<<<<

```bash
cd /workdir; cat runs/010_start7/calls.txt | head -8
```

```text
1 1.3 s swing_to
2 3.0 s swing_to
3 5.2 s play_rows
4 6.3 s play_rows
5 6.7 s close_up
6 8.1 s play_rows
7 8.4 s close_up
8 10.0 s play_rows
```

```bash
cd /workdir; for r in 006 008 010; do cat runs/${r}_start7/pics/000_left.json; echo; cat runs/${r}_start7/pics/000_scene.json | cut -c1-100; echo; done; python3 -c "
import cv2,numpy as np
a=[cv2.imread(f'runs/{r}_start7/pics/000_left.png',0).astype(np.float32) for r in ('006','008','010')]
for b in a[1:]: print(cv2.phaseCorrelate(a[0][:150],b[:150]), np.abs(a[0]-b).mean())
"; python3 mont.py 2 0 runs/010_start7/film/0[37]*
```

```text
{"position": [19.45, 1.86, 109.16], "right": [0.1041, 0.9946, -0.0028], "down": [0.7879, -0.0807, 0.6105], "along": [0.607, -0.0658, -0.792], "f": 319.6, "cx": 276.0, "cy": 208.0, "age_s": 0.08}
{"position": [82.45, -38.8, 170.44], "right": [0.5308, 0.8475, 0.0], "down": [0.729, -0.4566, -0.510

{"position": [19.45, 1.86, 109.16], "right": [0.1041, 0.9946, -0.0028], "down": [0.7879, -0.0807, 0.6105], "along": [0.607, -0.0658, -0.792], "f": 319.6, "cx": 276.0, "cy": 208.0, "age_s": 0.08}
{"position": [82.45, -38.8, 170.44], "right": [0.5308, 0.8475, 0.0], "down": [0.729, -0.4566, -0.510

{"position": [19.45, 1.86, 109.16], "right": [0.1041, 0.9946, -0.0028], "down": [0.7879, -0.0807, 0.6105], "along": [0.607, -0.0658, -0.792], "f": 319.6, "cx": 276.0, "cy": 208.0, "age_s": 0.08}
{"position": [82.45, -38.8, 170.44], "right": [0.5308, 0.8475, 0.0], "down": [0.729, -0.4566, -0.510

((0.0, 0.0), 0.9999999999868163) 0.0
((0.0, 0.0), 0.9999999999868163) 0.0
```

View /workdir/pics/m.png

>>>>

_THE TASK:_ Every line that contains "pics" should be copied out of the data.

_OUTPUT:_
cd /workdir; for r in 006 008 010; do cat runs/${r}_start7/pics/000_left.json; echo; cat runs/${r}_start7/pics/000_scene.json | cut -c1-100; echo; done; python3 -c "
a=[cv2.imread(f'runs/{r}_start7/pics/000_left.png',0).astype(np.float32) for r in ('006','008','010')]
View /workdir/pics/m.png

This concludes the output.